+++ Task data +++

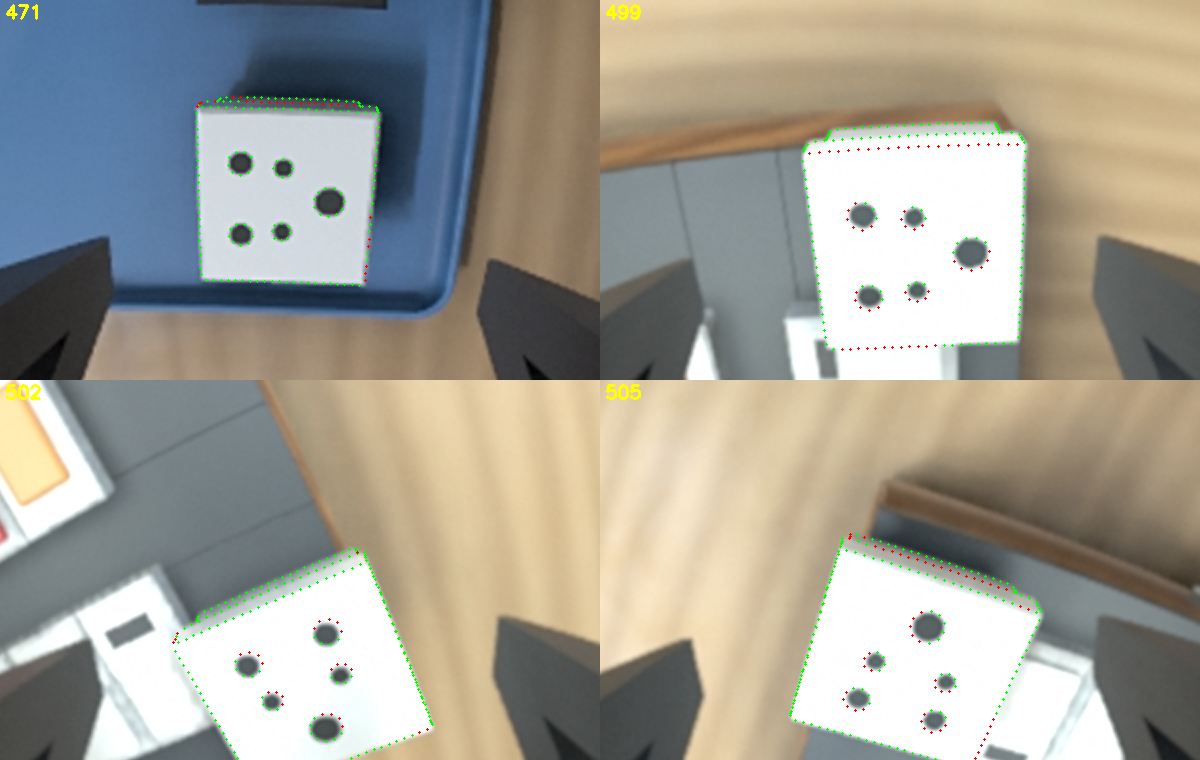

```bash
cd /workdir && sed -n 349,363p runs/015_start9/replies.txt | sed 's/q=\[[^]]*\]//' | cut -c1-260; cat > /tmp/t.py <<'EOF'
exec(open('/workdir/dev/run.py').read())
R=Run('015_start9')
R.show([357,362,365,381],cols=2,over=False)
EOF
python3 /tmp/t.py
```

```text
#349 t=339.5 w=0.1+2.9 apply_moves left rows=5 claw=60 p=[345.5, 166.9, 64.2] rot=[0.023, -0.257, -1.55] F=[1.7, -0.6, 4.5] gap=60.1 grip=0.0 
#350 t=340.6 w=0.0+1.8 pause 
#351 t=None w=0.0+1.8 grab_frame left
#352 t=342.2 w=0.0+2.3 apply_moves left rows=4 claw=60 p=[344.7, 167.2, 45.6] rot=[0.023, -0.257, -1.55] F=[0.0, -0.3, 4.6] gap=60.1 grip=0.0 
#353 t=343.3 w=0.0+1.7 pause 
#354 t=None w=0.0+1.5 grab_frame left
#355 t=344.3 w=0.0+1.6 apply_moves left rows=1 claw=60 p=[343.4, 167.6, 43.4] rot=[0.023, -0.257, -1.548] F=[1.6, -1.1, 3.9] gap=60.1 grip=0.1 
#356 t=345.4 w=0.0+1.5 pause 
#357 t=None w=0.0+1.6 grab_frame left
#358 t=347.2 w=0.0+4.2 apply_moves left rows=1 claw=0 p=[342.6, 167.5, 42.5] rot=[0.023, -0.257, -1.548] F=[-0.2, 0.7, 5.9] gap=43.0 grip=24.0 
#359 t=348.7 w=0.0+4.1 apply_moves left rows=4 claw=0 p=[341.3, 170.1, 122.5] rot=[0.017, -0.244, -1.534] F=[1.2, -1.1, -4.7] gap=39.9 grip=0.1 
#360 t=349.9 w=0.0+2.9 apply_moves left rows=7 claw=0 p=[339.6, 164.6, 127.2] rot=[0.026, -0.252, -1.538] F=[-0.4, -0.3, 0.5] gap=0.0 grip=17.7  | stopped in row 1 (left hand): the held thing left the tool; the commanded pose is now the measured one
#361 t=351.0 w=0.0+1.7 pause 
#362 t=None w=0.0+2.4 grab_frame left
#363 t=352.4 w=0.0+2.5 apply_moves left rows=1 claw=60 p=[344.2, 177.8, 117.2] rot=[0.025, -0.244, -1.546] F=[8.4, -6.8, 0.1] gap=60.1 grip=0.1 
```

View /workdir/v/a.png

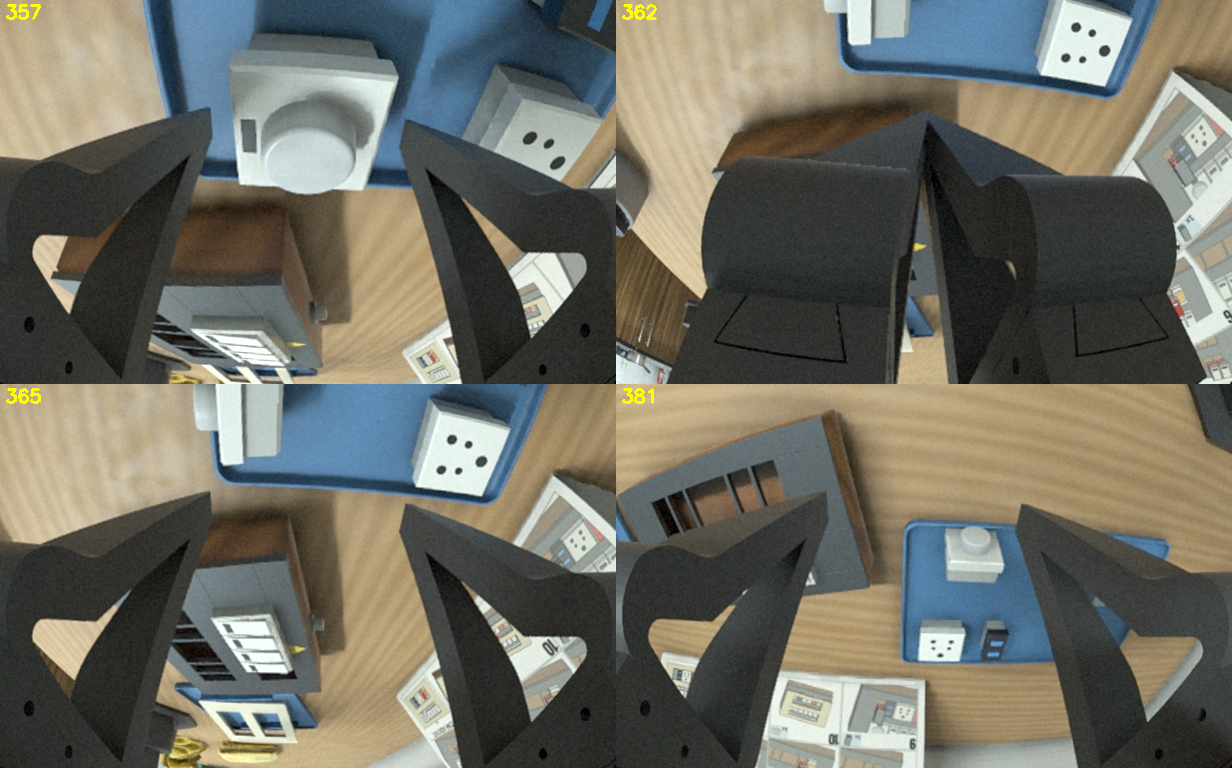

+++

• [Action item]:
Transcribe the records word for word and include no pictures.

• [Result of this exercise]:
```bash
cd /workdir && sed -n 349,363p runs/015_start9/replies.txt | sed 's/q=\[[^]]*\]//' | cut -c1-260; cat > /tmp/t.py <<'EOF'
exec(open('/workdir/dev/run.py').read())
R=Run('015_start9')
R.show([357,362,365,381],cols=2,over=False)
EOF
python3 /tmp/t.py
```

```text
#349 t=339.5 w=0.1+2.9 apply_moves left rows=5 claw=60 p=[345.5, 166.9, 64.2] rot=[0.023, -0.257, -1.55] F=[1.7, -0.6, 4.5] gap=60.1 grip=0.0 
#350 t=340.6 w=0.0+1.8 pause 
#351 t=None w=0.0+1.8 grab_frame left
#352 t=342.2 w=0.0+2.3 apply_moves left rows=4 claw=60 p=[344.7, 167.2, 45.6] rot=[0.023, -0.257, -1.55] F=[0.0, -0.3, 4.6] gap=60.1 grip=0.0 
#353 t=343.3 w=0.0+1.7 pause 
#354 t=None w=0.0+1.5 grab_frame left
#355 t=344.3 w=0.0+1.6 apply_moves left rows=1 claw=60 p=[343.4, 167.6, 43.4] rot=[0.023, -0.257, -1.548] F=[1.6, -1.1, 3.9] gap=60.1 grip=0.1 
#356 t=345.4 w=0.0+1.5 pause 
#357 t=None w=0.0+1.6 grab_frame left
#358 t=347.2 w=0.0+4.2 apply_moves left rows=1 claw=0 p=[342.6, 167.5, 42.5] rot=[0.023, -0.257, -1.548] F=[-0.2, 0.7, 5.9] gap=43.0 grip=24.0 
#359 t=348.7 w=0.0+4.1 apply_moves left rows=4 claw=0 p=[341.3, 170.1, 122.5] rot=[0.017, -0.244, -1.534] F=[1.2, -1.1, -4.7] gap=39.9 grip=0.1 
#360 t=349.9 w=0.0+2.9 apply_moves left rows=7 claw=0 p=[339.6, 164.6, 127.2] rot=[0.026, -0.252, -1.538] F=[-0.4, -0.3, 0.5] gap=0.0 grip=17.7  | stopped in row 1 (left hand): the held thing left the tool; the commanded pose is now the measured one
#361 t=351.0 w=0.0+1.7 pause 
#362 t=None w=0.0+2.4 grab_frame left
#363 t=352.4 w=0.0+2.5 apply_moves left rows=1 claw=60 p=[344.2, 177.8, 117.2] rot=[0.025, -0.244, -1.546] F=[8.4, -6.8, 0.1] gap=60.1 grip=0.1 
```

View /workdir/v/a.png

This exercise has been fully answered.